296 Beacon Street, November 17, 1880.

My dear Miss Larcom,—I have been reading your poems at all the spare moments I could find this evening. Many of them I read carefully—every page I tasted. My wife and daughter were sitting opposite to me, and I had to shade my eyes with my hand that they should not see the tears shining in them—this over and over again. The poems are eminently wholesome, sweet, natural. Their perfume is as characteristic of the soil they spring from as that of the sweet fern or the bayberry.

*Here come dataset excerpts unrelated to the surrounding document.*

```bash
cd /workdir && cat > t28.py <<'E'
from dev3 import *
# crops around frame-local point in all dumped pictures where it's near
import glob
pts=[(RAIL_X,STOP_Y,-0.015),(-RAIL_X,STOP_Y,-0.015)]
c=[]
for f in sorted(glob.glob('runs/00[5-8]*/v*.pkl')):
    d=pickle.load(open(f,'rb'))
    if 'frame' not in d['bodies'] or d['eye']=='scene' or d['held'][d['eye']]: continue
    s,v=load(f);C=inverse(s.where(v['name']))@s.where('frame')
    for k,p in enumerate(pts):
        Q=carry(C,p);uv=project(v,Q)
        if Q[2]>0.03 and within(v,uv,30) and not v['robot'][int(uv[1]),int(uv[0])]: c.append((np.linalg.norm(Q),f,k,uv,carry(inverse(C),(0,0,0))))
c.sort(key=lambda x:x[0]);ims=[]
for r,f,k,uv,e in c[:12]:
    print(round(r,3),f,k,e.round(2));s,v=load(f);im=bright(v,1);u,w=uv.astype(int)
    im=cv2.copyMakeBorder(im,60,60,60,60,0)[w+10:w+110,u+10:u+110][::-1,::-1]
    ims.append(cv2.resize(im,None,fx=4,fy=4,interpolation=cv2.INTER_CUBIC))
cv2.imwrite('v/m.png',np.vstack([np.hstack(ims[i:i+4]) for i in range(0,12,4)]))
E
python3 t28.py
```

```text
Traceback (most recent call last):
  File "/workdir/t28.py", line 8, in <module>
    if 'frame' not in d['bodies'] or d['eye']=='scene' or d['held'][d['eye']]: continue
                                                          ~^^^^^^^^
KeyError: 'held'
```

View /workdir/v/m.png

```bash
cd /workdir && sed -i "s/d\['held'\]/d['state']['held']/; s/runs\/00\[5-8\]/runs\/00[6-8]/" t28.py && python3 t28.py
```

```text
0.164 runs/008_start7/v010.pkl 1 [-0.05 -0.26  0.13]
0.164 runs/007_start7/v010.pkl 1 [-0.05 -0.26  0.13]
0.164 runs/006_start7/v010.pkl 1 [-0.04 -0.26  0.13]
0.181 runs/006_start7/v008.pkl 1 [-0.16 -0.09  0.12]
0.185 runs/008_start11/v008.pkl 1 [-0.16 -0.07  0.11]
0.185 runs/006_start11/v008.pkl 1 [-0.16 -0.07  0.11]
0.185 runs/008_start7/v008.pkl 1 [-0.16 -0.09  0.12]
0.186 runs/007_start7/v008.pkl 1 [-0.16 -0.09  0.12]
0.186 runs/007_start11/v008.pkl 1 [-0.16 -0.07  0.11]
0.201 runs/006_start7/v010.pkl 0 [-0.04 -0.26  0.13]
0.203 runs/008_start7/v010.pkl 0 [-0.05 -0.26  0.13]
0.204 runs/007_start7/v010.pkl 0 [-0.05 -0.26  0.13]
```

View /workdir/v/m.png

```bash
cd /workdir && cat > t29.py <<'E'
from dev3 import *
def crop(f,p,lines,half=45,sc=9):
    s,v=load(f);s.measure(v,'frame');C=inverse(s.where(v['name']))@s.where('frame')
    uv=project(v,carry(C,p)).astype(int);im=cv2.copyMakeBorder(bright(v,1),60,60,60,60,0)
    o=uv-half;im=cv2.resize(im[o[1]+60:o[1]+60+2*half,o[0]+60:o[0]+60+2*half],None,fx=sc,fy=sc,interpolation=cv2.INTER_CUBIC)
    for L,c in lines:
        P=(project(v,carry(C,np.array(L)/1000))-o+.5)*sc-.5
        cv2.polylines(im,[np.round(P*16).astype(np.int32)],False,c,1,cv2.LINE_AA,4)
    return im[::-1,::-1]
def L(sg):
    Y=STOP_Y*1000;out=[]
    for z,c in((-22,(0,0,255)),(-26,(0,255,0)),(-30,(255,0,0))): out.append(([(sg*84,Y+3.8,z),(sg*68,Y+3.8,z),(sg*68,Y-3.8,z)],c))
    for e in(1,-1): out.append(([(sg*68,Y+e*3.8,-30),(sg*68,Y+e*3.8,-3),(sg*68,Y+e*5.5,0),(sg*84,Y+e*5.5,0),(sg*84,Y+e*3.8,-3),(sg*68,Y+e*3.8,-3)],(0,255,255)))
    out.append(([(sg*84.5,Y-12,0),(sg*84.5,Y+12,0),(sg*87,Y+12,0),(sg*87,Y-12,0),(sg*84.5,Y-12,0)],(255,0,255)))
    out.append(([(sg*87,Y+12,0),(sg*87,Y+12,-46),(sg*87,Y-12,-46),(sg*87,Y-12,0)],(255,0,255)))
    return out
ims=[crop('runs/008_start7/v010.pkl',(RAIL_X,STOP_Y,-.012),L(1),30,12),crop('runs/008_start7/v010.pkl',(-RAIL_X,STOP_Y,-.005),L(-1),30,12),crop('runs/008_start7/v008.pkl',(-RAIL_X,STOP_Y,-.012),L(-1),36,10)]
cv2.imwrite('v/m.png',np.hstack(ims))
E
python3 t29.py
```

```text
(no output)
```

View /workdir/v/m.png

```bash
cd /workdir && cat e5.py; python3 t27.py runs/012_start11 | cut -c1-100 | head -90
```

It is pleasant to me to find my name in such good company as it is in your pages, and if anything I have written has ever given you pleasure this volume has amply repaid me.

Very sincerely yours,

O. W. Holmes.

P.S. (Worth all the rest). I got a letter from Mr. Whittier which reads as follows:—

“Has thee seen Miss Larcom’s ‘Cape Ann’? I like it, and in reading it I thought thee would also. Get it and see if she has not a right to stand with the rest of us. Wishing thee a pleasant Thanksgiving after the manner of the enclosed card, I am faithfully thy friend,

J. G. Whittier.”


Cambridge, December 24, 1880.

Dear Miss Larcom,—I thank you very much for your beautiful volume of beautiful poems. I have been reading it this morning with great enjoyment.

I always liked your poetry, and now like it more than ever. It is not merely verse, but possesses the true poetic instinct and insight.

One little song among the many particularly charms me. It is “At her Bedside.” It ought to be set to music. Thanks, and all good wishes.

Sincerely yours,

Henry W. Longfellow.


CHAPTER IX.

RELIGIOUS CHANGES.
1881-1884.

The true poetic temperament has in it an element of religion; for religion and poetry both deal with the spiritual interpretation of life, and one who possesses the temperament for either is conscious of the vastness overshadowing common things, and sees the infinite meaning of the apparent finiteness of the visible world. The delicate perception of truth which is a distinctive quality of the poet often leads to the deep appreciation of the spirit in and through nature, and enables one to feel and know God.

Lucy Larcom possessed the poetic temperament, with this strong element of religion. She was pre-eminently religious, in the sense of possessing a spiritual power, dealing continually with spiritual things. She began early to interpret life in the light of divine truth; and truth made real in human character she considered the one thing worth striving for.

Her relations to organized Christianity are particularly interesting. Doubtless the history of her connection with the churches is a type of that of other lives numerous in our generation that have become dissatisfied with the communions in which they have been trained, and after a period of uncertainty and unrest have found a home in the Episcopal Church.

Her religious life began in a Puritan home, and in a Congregational meeting-house. The strong ethical teaching of her fathers made a lasting impression on her, and the dogmatic preaching of Calvinism influenced her young life. From both she gained a love for the simplicity of living which characterized her career, and that dearness of conscience which she always displayed. There was also a joy to her under the austerity of the worship, and the sternness of the theology. The sermons suggested new thoughts, which forced themselves between the sentences of the minister, and in this way she preached to herself another sermon than that spoken from the pulpit.

Her religious enthusiasm bore fruit at thirteen years of age, in church membership, in Lowell. Not many years after this she was sorry for the step she had taken, for the natural broadening of her mind and the deepening of her consciousness of truth led her far away from the doctrines she had accepted. The sermons that she heard did not seem to satisfy her needs; she longed for spiritual nourishment, for help on the daily path, for thoughts that had some connection with actual temptations and doubts. Most of the discourses dealt ingeniously with exegetical questions, or were massive arguments used to crush the objector, or efforts to prove some metaphysical doctrine. Relating one Sunday’s experience, which has been referred to before in her diary, she said, “I went to meeting, expecting and needing spiritual food, and received only burning coals and ashes. There was a sermon to prove that Satan will be tormented for ever and ever; and the stress of the argument was to prove the endlessness of his punishment.”